Bertrand Deléon, pour l’association Bemdez, nous adresse une tribune libre sur la spéculation immobilière en Bretagne, que nous reprenons ci-dessous :
La Bretagne aux enchères !
L’explosion du marché de l’immobilier, due à l’achat à prix d’or de nos terres et de nos maisons par une bourgeoisie principalement francilienne, empêche définitivement aux gens d’ici l’accession à la propriété. Celle-ci est même devenue quasiment impossible pour les classes moyennes. Le taux moyen d’apport diminue et la durée des prêts s’allonge : 47,1% des acheteurs ont choisi un emprunt de 25 ans et plus. 29% ont pris un emprunt de 20 ans et 8,1% de 15 ans (source : Adil 2006). L’arrivée massive de retraités aisés en est l’une des causes.
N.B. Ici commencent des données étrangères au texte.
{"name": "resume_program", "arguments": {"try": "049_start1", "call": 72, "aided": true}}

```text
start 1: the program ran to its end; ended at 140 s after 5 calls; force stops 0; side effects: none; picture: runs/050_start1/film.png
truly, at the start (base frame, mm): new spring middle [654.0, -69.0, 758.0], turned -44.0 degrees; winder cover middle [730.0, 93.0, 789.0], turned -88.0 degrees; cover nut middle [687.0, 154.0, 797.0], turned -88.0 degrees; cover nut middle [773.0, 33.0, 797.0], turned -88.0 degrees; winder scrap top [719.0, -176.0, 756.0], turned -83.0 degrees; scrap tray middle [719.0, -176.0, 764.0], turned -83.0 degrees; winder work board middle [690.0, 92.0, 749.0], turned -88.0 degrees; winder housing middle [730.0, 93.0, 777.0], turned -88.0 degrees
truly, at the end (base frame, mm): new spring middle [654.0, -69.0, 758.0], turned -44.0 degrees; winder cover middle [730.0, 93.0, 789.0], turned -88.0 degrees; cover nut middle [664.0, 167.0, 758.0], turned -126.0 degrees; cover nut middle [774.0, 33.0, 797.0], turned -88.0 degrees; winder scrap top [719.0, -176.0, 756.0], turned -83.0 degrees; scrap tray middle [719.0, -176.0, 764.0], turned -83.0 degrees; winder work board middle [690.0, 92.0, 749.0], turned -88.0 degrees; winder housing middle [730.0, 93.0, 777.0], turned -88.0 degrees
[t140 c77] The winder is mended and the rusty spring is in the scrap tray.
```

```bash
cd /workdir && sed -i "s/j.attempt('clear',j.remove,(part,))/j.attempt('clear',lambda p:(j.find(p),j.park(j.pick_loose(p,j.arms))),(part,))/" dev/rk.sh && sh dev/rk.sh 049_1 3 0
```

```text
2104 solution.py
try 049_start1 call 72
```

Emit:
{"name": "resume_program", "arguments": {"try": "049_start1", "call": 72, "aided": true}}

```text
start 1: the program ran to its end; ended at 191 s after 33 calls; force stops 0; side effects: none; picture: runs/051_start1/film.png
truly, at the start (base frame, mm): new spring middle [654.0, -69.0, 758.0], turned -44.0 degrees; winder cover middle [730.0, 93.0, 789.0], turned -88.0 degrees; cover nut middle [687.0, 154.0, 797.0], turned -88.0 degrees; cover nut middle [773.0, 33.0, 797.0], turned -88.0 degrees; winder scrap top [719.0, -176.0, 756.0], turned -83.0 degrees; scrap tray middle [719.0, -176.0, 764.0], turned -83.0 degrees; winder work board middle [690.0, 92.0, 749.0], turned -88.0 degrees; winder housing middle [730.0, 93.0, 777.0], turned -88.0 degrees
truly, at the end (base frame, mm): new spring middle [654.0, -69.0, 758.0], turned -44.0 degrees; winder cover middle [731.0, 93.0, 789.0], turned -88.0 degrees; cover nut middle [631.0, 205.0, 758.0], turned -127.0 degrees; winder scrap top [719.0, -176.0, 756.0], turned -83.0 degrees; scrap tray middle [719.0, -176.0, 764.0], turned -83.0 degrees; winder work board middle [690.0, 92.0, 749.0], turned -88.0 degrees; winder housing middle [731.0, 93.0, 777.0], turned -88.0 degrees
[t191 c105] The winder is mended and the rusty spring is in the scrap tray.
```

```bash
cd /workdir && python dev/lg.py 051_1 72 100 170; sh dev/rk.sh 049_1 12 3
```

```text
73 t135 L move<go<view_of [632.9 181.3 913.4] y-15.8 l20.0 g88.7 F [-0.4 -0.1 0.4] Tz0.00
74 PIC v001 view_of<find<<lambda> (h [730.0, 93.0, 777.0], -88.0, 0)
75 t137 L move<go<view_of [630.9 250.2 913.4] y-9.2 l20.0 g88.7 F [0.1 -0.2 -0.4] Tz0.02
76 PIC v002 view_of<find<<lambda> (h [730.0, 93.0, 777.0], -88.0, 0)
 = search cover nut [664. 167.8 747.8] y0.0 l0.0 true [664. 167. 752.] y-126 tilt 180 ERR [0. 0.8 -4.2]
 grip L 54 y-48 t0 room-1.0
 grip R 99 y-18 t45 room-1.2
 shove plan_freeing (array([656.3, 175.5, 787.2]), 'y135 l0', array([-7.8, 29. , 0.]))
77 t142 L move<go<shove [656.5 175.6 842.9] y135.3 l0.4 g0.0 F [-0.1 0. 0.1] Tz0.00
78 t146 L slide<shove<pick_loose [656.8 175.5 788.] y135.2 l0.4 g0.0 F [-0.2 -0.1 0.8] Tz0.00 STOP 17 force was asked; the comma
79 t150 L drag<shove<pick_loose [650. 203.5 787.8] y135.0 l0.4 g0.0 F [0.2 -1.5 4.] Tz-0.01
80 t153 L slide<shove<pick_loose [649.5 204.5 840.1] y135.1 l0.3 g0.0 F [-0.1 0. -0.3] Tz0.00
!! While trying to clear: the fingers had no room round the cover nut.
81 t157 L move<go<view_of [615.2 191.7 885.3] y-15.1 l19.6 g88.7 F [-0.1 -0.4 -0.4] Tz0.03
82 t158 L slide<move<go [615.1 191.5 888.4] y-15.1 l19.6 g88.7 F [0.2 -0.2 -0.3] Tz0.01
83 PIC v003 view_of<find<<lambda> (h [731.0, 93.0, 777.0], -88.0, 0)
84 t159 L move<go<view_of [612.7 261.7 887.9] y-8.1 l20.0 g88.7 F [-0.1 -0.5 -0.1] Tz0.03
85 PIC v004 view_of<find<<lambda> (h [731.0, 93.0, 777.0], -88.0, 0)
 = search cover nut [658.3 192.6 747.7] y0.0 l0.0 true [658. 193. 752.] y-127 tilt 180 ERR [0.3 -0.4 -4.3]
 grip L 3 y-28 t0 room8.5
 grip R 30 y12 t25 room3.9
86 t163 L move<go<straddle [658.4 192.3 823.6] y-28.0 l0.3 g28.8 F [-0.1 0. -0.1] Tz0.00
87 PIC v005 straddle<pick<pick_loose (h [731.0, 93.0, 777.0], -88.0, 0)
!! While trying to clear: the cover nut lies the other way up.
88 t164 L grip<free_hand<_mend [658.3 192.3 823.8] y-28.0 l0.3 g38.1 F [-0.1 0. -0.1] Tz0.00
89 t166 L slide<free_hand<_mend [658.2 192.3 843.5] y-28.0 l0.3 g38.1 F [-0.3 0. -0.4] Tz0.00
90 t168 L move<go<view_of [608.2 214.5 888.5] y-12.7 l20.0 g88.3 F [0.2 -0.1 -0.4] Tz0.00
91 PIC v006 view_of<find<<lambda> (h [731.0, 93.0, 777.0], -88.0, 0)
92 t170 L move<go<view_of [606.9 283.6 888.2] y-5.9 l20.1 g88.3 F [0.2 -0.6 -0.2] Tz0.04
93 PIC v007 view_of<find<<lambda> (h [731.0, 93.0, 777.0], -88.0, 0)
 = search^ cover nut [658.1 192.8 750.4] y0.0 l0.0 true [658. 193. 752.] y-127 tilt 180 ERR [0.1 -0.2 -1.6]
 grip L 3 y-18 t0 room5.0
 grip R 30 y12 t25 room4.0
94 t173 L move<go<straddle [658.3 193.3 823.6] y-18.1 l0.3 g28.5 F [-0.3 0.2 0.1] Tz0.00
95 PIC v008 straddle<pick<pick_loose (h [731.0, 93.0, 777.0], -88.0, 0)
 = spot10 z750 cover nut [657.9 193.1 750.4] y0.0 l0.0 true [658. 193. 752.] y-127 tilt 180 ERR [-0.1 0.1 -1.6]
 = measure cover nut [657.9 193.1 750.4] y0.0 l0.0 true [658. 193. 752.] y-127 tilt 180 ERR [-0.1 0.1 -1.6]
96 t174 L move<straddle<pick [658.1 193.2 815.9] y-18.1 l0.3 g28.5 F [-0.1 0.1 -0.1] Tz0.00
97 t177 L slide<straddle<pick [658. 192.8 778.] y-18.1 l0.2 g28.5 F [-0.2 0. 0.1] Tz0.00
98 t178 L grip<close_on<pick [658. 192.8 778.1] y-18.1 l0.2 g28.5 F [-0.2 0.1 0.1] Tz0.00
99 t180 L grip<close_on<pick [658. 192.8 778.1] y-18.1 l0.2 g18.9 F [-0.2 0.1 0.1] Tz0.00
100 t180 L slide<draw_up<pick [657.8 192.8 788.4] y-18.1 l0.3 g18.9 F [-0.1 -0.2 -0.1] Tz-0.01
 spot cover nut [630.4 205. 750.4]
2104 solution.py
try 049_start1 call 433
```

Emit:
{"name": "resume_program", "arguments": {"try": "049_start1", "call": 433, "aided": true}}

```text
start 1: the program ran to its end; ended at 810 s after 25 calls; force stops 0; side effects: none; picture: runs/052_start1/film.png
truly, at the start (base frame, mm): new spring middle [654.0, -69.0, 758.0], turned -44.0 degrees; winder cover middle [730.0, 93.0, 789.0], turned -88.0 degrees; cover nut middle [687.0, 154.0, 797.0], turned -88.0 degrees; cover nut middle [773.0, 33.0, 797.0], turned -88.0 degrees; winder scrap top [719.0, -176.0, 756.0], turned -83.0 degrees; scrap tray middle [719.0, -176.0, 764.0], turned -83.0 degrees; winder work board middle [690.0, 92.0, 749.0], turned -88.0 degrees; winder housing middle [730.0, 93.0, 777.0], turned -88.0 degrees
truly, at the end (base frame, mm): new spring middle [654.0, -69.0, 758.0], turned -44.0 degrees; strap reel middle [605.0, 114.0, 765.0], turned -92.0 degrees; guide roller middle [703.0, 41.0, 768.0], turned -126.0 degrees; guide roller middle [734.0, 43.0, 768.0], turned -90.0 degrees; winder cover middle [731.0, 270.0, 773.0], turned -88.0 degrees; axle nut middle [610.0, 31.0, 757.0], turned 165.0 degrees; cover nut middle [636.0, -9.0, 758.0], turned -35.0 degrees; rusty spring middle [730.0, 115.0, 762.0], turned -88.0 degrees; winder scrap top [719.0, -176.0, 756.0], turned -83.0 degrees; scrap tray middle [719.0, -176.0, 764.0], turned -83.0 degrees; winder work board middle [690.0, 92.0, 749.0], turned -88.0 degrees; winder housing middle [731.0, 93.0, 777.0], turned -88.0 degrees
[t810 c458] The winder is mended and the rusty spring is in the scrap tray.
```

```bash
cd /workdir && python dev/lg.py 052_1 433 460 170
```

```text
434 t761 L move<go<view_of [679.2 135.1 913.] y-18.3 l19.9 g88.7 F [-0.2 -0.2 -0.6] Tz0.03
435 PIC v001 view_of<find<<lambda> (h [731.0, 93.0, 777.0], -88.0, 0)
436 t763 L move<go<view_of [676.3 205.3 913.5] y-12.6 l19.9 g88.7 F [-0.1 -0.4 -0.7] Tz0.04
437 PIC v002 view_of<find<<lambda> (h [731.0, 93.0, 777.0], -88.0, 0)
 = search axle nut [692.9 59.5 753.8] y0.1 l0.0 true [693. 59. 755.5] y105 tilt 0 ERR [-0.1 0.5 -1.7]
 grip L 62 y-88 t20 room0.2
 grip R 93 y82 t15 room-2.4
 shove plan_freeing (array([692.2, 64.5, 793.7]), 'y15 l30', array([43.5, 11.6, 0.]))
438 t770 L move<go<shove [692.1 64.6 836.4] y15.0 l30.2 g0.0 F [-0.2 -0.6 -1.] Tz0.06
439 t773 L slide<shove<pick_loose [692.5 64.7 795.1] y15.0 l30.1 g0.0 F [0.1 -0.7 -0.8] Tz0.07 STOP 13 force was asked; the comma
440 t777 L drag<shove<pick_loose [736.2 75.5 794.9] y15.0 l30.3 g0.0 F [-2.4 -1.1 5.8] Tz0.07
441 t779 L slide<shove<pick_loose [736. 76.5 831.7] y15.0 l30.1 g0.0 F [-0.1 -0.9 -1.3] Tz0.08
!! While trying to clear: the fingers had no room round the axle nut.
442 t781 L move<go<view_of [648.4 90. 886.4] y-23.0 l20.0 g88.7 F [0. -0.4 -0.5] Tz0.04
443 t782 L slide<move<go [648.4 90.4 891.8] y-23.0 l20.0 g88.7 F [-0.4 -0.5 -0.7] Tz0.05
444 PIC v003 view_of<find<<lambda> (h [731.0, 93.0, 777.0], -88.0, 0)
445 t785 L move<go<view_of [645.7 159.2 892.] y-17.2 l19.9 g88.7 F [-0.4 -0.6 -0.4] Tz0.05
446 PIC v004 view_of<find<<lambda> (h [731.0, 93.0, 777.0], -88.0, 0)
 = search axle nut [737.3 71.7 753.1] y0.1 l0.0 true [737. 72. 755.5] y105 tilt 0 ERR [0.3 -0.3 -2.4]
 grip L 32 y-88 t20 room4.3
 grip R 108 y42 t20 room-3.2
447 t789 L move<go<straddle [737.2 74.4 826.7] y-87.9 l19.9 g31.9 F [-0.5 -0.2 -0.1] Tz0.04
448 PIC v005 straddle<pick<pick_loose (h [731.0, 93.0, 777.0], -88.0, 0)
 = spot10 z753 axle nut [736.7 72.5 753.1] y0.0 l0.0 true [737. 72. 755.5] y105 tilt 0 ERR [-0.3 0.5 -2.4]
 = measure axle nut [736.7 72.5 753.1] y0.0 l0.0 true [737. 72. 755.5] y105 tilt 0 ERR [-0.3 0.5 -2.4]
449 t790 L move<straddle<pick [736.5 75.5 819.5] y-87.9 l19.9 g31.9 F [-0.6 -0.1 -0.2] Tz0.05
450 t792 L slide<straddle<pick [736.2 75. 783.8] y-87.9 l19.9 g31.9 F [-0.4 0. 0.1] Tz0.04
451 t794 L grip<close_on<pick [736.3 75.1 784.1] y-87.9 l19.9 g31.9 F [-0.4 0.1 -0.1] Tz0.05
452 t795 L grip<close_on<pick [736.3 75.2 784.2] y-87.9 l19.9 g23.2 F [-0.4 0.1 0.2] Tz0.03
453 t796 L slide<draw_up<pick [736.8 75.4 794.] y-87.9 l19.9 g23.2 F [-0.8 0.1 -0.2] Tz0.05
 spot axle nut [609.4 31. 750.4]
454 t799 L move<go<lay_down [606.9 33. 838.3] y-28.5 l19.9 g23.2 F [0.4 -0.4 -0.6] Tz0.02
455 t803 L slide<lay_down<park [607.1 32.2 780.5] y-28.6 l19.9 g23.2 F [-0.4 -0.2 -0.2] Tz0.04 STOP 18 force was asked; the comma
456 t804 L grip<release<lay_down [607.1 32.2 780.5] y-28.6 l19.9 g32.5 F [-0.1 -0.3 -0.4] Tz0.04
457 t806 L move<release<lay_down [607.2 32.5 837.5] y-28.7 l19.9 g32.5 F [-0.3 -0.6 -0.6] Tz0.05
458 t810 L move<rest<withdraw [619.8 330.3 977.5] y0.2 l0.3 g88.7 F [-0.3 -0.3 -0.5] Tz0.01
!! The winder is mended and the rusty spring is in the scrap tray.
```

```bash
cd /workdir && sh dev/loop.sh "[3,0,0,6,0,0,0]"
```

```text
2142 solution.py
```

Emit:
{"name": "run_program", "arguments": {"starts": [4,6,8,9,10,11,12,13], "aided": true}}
Devrons-nous tous faire nos bagages ?
Parallèlement, la débretonnisation des emplois s’accélère, particulièrement en ce qui concerne les fonctions d’encadrement. On assiste à un parachutage de cadres dans la fonction publique, installés par relations ou complicités diverses. L’Etat français hypercentralisé place délibérément la Bretagne en périphérie européenne, perçue comme un réservoir humain aux petits soins de l’Ile-de-France. Dès lors, les jeunes entrant sur le marché du travail sont la proie de l’impitoyable loi du système économique, autant dire esclaves de la fluctuation du marché (précarité de l’emploi dans l’agro-alimentaire, la grande distribution, emplois saisonniers, etc.) ou rejoignent le cortège de milliers de jeunes qui vont grossir les rangs des millions de Bretons exilés, et de leurs descendants. En attendant cette triste alternative, il reste les stages alibis, le RMI ou le chômage.
Le paroxysme est atteint sur le littoral breton. Rien qu’aux abords du Golfe du Morbihan où se massent 150 000 habitants, presque la moitié des acquéreurs de maisons ou d’appartements ne viennent pas de Bretagne. Dans ce lieu très prisé des retraités, les acquéreurs locaux ne représentent plus que 18,8 % du marché. Cette situation rend illusoire toute installation durable de jeunes actifs.
Ce monopole de seniors venus d’ailleurs génère un favoritisme politique au détriment des retraités bretons moins bien nantis, parfois passés d’une classe moyenne à la situation de précaires. Autre conséquence, les écoles des communes proches du littoral se vident alors que le coût de développement des structures pour le troisième âge augmente.
Allons-nous accepter encore longtemps de jouer les valets de la France ?
Cette nouvelle population aisée se substituant à la population bretonne s’installe en maître jusqu’à interdire à notre culture de s’exprimer. Certains d’entre eux, pour avoir évolué dans les hautes sphères des salons de l’Etat, détiennent déjà les rênes du pouvoir avant même de débarquer sur nos terres. Ces derniers ont réussi, à coups de pétitions et autres pressions en accord avec les élus, à museler le dynamisme naturel des Vannetais : les rues de la ville de Vannes deviennent silencieuses, les bars et les lieux de vie doivent obéir aux règles des nouveaux occupants du centre-ville. Des péninsules du littoral voient leur accès privatisé et surveillé par des vigiles, devenant ainsi de véritables embryons de quartiers à l’américaine avec leur police privée. C’est le cas de plusieurs accès au littoral du golfe comme à la pointe et au port du Blaire à Baden, bientôt Conleau et la Pointe d’Arradon ?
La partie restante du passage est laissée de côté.